Volkovskoe cemetery - history and modernity

Volkovskoe cemetery - history and modernity
Volkovskoe cemetery - history and modernity

The history of the Volkovsky cemetery dates back to 1756. Then, at the suggestion of Empress Elizabeth Petrovna, the city cemetery at the Church of John the Baptist, which had existed since 1710, located in the Yamskaya Sloboda, was closed. Instead, by decree of the Senate, the Volkovskoye cemetery was created.

Volkovskoe cemetery

The new necropolis did not get its name right away. As the legend says, over time, it was nicknamed by the locals, who claimed that many wolves roam this place. Some storytellers were not shy about making up stories about corpses that were eaten and left unburied by greedy or poor relatives. And such situations, frankly, in the 18-19th century were not such a rare occurrence.

Despite the fact that the Volkovskoye cemetery was considered very poor from the very beginning of its existence, more and more people were buried on its territory. Places for burial were given almost or completely for nothing. There was no burial order. Both state institutions and private individuals buried their dead where they bothered to dig a grave without putting it infame cemetery authorities.
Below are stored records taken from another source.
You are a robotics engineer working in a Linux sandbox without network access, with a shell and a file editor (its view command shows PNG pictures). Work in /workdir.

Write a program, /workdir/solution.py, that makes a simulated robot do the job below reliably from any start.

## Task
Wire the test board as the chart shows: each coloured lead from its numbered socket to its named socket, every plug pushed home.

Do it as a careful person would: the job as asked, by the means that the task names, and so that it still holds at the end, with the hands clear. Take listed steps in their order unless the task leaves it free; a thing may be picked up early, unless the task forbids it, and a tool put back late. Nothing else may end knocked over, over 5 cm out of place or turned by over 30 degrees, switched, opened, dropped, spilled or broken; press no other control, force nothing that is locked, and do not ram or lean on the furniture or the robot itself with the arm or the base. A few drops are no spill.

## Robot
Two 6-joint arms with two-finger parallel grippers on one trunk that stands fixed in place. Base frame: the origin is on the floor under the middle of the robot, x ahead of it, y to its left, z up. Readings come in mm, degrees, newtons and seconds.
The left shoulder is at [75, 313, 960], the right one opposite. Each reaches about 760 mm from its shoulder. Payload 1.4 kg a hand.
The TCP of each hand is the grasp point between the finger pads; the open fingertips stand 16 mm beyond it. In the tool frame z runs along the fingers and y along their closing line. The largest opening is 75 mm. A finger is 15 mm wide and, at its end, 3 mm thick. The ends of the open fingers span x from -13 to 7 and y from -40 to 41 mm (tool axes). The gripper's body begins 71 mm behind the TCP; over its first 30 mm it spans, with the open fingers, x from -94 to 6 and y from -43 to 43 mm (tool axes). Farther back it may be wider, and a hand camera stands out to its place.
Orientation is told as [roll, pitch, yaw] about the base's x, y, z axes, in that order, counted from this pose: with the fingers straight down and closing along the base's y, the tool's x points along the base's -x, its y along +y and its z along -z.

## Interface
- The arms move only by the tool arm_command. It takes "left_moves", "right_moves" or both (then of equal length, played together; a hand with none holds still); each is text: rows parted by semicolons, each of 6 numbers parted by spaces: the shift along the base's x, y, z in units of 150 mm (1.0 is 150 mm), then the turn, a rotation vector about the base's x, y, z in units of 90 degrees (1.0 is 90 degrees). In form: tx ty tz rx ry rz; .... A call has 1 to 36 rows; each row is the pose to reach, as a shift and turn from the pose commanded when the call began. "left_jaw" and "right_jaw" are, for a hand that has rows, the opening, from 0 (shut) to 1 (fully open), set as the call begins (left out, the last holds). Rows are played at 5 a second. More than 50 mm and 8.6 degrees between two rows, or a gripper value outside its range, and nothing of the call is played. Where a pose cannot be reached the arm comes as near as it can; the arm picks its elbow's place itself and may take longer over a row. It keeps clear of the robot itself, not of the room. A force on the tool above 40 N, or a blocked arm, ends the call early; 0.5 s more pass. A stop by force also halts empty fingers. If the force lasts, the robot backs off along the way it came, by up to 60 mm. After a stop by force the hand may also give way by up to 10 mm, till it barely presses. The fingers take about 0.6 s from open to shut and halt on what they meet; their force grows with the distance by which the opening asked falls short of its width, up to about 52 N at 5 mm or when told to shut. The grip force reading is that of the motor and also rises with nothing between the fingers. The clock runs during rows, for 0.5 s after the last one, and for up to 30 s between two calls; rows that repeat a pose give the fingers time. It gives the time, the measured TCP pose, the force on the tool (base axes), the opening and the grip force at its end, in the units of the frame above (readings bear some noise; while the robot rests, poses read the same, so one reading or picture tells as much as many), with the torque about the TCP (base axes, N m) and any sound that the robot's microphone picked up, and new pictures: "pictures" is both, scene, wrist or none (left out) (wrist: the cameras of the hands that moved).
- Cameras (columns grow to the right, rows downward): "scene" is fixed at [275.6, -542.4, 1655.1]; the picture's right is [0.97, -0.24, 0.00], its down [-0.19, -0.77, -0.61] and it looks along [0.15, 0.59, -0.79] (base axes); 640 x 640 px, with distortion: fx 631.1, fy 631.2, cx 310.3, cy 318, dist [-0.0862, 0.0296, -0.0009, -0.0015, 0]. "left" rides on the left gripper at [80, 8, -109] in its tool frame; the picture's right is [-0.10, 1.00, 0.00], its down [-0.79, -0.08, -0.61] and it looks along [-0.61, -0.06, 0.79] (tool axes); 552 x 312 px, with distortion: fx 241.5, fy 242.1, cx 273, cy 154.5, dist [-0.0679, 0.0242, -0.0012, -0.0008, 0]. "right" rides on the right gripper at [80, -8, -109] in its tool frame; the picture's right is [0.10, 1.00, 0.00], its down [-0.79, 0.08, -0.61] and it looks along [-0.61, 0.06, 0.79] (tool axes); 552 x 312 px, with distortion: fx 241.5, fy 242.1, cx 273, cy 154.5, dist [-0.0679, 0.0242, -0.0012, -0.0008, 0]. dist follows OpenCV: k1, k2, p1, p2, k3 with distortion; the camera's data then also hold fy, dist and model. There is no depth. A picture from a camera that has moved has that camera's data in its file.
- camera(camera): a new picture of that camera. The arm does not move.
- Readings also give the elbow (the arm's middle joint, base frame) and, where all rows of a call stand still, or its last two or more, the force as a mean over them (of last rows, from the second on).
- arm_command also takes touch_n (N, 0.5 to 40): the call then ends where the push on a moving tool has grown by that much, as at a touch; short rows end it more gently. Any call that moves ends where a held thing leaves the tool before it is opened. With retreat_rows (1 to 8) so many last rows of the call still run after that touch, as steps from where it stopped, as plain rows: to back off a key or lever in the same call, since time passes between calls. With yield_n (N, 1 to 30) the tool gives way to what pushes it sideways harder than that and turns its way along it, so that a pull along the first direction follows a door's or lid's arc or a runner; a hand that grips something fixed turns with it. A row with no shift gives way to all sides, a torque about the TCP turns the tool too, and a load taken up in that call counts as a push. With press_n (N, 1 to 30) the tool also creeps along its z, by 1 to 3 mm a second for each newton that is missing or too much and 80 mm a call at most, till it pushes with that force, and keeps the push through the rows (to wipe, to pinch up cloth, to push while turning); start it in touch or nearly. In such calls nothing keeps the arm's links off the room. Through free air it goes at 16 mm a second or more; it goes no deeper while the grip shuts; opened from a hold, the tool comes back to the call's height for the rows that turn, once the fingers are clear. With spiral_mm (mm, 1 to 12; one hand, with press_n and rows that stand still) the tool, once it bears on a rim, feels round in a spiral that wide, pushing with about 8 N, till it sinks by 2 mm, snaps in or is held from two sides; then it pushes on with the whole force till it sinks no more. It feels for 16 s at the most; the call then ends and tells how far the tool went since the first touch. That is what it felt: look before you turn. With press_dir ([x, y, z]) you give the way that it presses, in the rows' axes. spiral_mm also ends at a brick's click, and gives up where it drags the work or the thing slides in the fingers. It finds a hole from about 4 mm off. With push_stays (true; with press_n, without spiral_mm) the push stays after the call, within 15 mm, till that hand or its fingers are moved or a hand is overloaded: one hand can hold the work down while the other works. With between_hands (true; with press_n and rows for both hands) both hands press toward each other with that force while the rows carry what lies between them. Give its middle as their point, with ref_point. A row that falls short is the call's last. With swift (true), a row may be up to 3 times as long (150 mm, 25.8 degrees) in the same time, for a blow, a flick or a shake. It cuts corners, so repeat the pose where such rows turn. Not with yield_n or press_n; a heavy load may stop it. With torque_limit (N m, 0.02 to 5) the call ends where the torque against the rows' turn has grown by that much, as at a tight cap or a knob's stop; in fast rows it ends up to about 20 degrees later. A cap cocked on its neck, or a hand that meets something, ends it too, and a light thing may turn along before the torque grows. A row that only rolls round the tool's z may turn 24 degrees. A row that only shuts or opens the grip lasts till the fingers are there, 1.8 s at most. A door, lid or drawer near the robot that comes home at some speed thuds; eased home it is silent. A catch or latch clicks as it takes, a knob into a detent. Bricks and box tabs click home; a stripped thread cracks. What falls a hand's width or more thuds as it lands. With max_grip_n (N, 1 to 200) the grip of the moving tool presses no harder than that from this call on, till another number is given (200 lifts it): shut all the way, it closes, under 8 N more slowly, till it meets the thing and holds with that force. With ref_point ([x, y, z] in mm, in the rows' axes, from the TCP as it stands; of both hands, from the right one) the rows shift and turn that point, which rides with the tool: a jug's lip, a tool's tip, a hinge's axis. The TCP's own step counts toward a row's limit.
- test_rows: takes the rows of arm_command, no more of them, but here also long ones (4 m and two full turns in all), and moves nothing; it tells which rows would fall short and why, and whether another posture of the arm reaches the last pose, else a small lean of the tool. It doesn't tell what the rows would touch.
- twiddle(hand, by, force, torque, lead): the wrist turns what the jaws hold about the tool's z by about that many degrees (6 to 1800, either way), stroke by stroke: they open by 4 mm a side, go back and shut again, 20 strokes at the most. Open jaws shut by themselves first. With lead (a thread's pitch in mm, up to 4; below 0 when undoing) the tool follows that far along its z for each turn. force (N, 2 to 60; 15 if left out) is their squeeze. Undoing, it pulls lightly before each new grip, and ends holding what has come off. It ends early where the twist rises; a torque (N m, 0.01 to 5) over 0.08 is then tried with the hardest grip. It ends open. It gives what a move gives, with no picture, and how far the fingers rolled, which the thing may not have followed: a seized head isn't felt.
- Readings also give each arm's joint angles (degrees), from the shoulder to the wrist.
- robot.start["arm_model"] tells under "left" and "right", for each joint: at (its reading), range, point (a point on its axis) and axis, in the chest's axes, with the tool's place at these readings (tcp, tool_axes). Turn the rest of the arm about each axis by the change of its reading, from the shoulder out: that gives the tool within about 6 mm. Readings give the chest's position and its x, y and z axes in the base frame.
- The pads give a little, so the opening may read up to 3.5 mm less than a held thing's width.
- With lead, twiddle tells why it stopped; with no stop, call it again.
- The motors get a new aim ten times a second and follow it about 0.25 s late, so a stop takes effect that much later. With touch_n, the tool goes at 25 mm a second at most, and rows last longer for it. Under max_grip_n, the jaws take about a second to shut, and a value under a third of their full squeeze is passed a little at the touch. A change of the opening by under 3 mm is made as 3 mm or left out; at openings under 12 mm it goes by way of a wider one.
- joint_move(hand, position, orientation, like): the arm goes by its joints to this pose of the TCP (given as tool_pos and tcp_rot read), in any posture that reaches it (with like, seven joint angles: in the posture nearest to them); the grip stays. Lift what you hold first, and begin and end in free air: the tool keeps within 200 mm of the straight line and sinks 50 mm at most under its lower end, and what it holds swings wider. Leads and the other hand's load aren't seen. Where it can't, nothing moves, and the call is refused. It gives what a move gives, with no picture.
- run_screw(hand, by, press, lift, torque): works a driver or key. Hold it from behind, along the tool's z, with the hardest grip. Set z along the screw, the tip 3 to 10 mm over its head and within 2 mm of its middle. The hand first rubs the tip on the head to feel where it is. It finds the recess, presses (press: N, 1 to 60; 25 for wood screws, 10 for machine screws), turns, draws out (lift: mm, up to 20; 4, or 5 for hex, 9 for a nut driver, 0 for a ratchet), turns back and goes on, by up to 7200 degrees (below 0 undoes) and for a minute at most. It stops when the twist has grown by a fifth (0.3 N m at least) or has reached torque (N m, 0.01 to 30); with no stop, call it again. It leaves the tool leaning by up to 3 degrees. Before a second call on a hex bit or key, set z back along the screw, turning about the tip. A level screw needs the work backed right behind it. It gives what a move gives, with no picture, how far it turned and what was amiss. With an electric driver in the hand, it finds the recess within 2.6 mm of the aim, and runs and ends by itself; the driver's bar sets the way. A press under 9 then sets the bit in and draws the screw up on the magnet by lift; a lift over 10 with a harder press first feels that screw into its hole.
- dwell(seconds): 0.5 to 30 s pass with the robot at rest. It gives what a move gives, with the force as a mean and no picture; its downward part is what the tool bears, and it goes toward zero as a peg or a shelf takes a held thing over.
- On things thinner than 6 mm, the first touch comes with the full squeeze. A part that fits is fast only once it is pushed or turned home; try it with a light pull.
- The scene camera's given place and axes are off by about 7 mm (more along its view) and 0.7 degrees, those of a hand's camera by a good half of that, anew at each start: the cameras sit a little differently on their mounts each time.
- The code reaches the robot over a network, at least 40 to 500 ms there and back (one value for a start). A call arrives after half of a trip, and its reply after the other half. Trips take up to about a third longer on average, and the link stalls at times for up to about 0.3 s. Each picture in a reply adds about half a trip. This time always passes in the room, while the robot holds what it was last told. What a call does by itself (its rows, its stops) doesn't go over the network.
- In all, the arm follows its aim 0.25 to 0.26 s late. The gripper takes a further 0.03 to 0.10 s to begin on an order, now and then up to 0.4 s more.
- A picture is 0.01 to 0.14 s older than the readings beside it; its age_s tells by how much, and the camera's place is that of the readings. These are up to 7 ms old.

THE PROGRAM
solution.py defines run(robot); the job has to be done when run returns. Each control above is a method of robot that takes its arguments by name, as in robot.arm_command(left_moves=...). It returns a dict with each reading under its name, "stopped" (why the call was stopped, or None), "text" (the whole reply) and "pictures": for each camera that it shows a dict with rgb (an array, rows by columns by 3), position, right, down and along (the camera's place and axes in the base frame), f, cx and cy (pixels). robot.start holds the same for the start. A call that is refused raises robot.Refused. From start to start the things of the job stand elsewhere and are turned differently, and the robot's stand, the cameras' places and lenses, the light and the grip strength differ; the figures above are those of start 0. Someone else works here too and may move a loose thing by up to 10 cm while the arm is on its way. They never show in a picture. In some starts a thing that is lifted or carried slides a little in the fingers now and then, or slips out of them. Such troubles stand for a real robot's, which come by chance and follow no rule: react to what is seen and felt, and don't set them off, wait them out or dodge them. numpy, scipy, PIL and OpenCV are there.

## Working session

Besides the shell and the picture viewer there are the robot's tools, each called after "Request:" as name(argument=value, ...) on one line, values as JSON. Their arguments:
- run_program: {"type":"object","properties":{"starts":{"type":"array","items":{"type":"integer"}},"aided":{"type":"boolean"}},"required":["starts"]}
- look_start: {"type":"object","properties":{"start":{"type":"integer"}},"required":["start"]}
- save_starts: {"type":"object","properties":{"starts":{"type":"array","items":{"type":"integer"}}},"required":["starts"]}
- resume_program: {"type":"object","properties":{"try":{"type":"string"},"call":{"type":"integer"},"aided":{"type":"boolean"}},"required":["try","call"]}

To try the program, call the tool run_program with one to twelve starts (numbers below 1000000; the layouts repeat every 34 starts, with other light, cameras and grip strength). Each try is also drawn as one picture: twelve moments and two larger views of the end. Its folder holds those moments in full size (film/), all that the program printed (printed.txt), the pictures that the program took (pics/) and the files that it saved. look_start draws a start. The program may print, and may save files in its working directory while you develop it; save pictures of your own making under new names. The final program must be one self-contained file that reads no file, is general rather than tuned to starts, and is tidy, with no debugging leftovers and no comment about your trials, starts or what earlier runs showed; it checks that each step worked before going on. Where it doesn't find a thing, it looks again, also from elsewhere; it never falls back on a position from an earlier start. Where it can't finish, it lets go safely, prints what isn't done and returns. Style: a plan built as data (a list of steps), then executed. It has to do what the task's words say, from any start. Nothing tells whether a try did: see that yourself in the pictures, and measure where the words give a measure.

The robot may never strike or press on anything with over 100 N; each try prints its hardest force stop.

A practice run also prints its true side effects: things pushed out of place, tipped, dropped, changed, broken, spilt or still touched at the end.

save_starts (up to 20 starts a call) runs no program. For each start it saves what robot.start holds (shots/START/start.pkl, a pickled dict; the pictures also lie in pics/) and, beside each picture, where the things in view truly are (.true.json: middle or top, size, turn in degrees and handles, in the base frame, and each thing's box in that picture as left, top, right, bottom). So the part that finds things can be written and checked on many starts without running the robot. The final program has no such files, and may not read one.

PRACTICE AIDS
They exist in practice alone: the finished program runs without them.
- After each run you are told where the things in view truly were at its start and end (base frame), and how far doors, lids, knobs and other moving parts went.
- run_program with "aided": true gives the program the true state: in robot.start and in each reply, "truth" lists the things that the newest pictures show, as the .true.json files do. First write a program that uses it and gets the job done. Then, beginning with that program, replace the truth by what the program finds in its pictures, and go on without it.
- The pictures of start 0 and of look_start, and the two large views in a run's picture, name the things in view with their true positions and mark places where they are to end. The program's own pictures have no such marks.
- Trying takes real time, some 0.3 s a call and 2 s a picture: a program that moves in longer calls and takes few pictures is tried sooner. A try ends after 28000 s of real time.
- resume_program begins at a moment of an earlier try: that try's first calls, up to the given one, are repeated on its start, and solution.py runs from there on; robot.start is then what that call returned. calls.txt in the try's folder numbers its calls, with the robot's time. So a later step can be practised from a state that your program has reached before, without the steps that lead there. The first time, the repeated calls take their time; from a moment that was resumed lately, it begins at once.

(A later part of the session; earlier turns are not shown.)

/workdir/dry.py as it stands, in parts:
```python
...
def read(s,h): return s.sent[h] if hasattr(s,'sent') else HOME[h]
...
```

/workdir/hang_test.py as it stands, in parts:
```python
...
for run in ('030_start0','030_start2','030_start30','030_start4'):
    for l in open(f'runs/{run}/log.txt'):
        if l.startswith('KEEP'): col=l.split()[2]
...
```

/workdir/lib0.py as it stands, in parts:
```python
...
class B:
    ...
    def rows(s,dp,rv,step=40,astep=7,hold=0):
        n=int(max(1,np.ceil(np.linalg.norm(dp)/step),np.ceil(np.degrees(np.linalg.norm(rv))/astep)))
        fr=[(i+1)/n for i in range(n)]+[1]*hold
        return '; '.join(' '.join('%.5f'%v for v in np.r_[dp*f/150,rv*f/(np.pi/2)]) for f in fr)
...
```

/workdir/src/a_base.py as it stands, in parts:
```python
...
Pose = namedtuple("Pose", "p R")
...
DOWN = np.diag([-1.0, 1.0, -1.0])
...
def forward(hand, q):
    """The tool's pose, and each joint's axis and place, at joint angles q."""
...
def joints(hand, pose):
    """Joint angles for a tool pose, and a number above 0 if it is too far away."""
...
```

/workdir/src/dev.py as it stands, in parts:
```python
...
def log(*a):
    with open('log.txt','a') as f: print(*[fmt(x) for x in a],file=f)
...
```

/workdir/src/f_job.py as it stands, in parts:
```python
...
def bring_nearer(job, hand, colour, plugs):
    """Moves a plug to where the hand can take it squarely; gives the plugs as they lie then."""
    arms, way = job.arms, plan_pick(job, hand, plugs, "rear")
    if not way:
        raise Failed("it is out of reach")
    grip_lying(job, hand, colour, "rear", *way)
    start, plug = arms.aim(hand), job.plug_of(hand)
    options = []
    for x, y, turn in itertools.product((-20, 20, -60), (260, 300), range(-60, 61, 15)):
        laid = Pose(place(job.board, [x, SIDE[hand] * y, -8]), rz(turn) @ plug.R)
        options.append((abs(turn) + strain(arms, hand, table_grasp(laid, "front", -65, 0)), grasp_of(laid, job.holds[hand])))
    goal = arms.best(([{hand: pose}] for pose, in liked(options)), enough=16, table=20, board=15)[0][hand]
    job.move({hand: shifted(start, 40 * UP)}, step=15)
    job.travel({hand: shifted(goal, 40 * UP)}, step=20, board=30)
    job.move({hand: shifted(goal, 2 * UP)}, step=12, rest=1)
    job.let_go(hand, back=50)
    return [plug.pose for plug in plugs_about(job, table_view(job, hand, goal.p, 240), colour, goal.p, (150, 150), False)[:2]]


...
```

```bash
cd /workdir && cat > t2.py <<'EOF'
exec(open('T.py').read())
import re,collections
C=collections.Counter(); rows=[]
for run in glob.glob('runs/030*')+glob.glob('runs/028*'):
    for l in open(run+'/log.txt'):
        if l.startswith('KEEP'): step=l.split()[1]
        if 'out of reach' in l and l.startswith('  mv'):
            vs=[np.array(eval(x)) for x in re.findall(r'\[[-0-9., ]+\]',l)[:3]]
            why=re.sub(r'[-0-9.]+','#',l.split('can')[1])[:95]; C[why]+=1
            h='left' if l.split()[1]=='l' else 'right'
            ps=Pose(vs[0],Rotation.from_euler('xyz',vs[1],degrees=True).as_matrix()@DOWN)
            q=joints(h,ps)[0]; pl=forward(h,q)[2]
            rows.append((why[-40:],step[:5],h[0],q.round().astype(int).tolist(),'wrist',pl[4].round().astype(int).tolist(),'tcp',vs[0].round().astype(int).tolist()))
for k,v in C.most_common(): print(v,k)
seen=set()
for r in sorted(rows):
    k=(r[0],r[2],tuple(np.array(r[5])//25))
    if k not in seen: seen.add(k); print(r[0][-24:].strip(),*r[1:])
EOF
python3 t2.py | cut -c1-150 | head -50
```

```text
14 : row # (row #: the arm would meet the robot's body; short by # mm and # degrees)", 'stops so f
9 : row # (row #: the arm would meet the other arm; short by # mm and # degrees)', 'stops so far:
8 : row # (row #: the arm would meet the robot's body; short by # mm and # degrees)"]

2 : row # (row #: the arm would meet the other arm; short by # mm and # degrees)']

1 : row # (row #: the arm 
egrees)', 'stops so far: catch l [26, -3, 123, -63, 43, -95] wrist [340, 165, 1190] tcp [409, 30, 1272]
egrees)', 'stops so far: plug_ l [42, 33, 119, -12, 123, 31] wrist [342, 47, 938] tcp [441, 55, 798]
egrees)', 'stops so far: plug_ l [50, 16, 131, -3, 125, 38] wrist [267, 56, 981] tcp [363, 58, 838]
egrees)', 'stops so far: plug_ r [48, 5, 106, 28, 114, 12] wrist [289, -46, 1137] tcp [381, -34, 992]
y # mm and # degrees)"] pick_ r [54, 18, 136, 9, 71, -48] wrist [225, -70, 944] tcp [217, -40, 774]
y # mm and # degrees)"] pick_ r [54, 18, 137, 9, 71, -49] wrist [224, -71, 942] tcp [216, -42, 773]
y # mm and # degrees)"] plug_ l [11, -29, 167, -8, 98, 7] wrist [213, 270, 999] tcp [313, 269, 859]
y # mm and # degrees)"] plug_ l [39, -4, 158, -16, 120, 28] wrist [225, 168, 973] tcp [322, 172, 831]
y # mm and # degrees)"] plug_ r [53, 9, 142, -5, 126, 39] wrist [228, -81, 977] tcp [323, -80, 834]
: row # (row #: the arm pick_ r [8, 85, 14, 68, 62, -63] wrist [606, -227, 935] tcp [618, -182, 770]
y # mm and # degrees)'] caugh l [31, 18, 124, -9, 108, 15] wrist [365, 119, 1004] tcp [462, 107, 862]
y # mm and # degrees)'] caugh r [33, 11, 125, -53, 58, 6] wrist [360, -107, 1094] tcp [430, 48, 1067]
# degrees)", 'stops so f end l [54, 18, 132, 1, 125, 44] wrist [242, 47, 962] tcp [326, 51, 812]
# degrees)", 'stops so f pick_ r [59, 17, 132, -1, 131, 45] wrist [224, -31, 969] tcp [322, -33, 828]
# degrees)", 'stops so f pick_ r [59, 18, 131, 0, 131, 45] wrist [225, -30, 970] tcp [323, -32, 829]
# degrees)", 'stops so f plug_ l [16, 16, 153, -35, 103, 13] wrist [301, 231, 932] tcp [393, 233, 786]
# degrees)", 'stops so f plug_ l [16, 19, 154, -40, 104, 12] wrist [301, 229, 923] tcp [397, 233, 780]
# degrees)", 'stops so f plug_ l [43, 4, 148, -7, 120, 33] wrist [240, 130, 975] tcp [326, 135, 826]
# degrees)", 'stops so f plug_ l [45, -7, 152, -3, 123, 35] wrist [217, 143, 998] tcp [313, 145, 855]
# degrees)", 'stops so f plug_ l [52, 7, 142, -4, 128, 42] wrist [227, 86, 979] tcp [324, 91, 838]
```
Volkovskoe cemetery, St. Petersburg

It, in turn, despite the obvious negligence in terms of control over the functioning of the necropolis, attached great importance to the construction of churches on its territory. Volkovskoe cemetery throughout its history had several wooden, and then made of stone temples. One of the first, which, unfortunately, has not survived to this day, is the Church of the Resurrection. The single- altar wooden temple with a stone foundation was founded in 1756 simultaneously with the opening of the necropolis. The Volkovskoye cemetery grew without much ups and downs until the revolution broke out in Russia. She dramatically changed the appearance of the main St. Petersburg burial site. In the 1920s and 1930s, churches were demolished and closed on its territory, tombs were plundered and monuments to famous nobles were destroyed, by that time a lot of them had already been buried in the cemetery. The so-called "five-year plan of godlessness", which began in 1932, destroyed the All Saints and Assumption churches of the necropolis, and in 1935 the premises of the Church of the Savior Not Made by Hands were assigned as a warehouse. Under the Soviet Union, the cemetery was very lost in its territory, many monuments and tombstones were lost forever.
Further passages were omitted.